2.2 The First Incontrovertible Brown Dwarf: Gl 229B
Only a month after the publication of Teide 1, any debate over the existence of brown dwarfs was ended by the announcement in Florence (at the Tenth Cambridge Cool Stars Workshop) of the discovery of a very faint companion to a nearby M star. Its temperature and luminosity are well below the minimum main sequence values. Along with the revelation at the same session of the first extrasolar planet, it was suddenly very clear that Nature has no problems manufacturing substellar objects.
Gl 229B was found in a coronographic survey of nearby low mass stars (Nakajima et al 1995). The survey was originally chosen to be biased towards younger M stars (though not strictly so). It ended up as a complete survey of stars to 8pc (almost 200 targets; Oppenheimer 1999). Of these, only Gl 229 shows a substellar companion. The companion was first detected in 1994, but the group showed commendable forbearance in waiting for proper motion confirmation that it was physically associated with the primary (allowing the known parallax of the primary to be applied to find its luminosity).

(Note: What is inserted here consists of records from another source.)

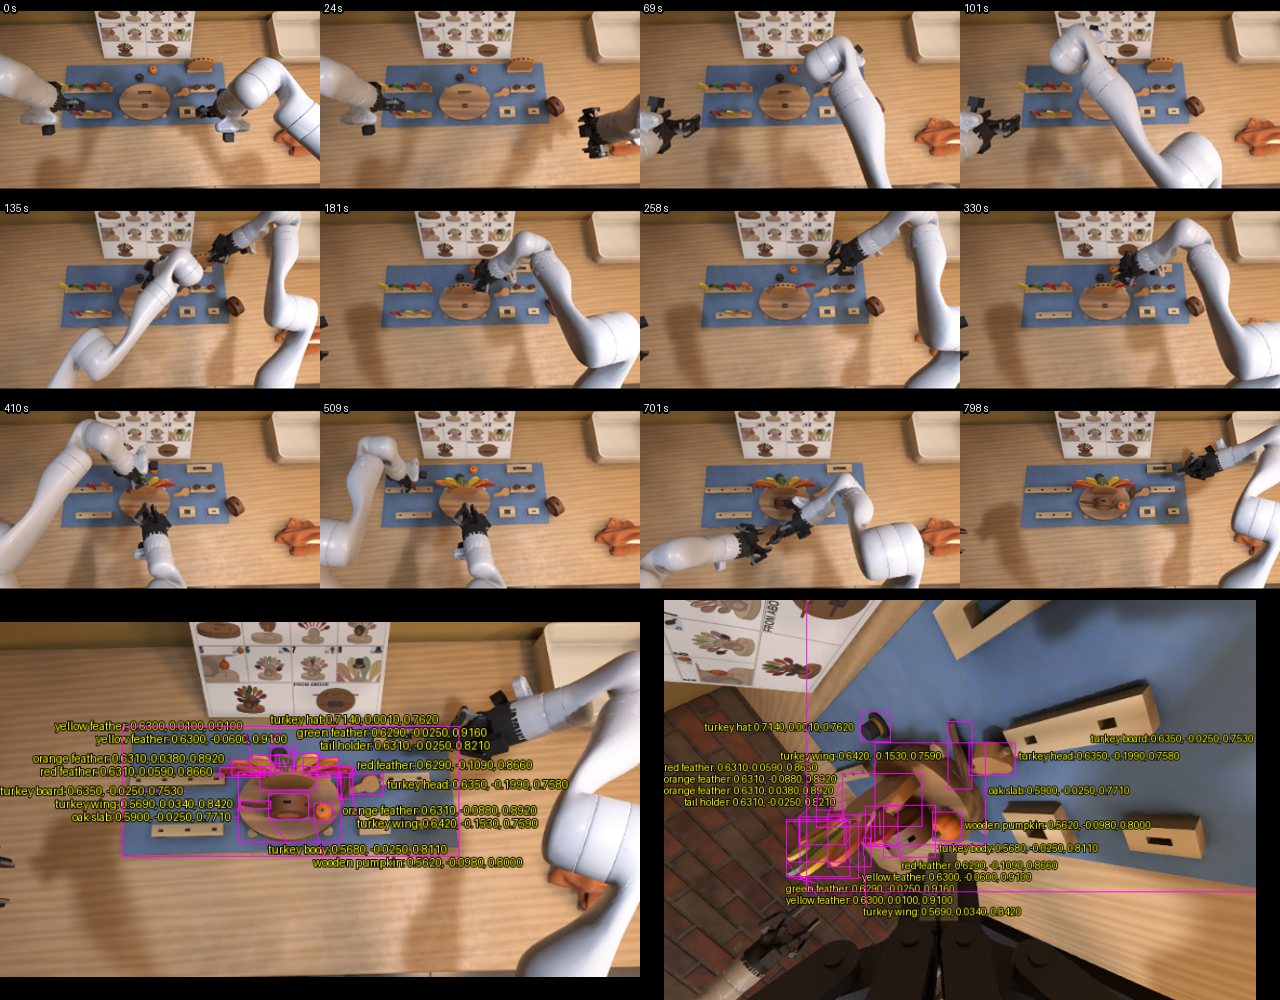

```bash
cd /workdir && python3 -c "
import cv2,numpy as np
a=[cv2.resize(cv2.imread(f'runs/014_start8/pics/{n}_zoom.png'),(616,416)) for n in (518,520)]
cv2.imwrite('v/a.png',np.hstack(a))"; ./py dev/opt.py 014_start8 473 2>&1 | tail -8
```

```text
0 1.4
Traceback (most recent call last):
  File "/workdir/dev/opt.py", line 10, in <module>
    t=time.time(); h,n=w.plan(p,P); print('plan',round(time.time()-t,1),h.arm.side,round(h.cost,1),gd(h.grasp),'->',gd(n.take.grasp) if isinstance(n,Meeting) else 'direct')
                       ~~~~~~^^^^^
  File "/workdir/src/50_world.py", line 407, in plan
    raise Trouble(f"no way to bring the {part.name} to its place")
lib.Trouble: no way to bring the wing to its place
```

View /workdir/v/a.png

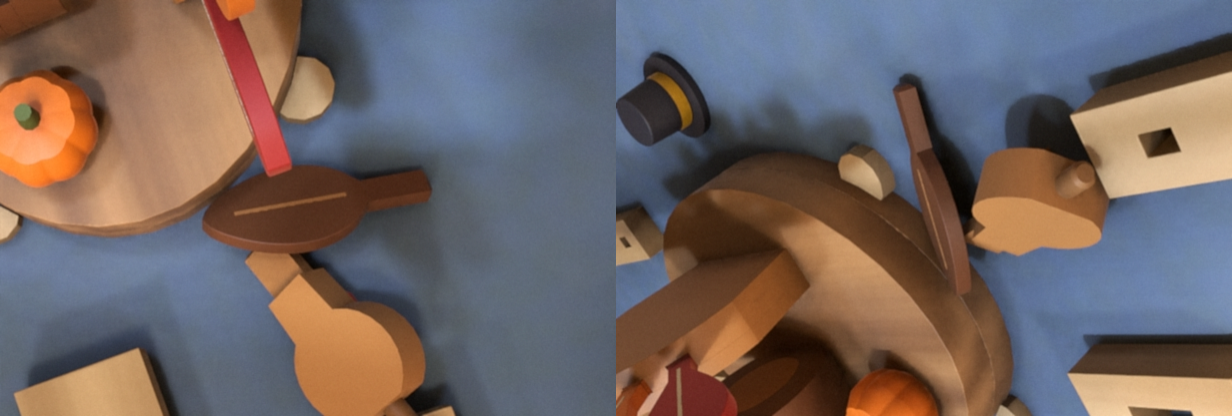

They also obtained a spectrum that confirmed the remarkably low temperature implied by its luminosity (Oppenheimer et al 1995). In particular, the spectrum contains methane bands at 2 microns; features that had previously been detected only in planetary atmospheres (and which are not expected in any main sequence star).
The mass of Gl 229B is still somewhat uncertain. Its large separation from the primary means we will have to wait a few decades to find a dynamical mass from the orbit. The primary, though a member of the young disk population kinematically, is not a particularly active star. The uncertainty in age translates directly to a possible mass range. There is only a weak constraint on the gravity from atmospheric diagnostics. The allowed mass is from about 20-50 jupiters, with 40 jupiters as a reasonable value to take for now (given the inactivity of the primary, which implies an older age). There are a number of BDs found since that have masses lower than Gl 229B; it is distinguished by being the coolest BD (and therefore the oldest). This was a watershed discovery in the search for BDs; the next example of a similar object was not found until 1999.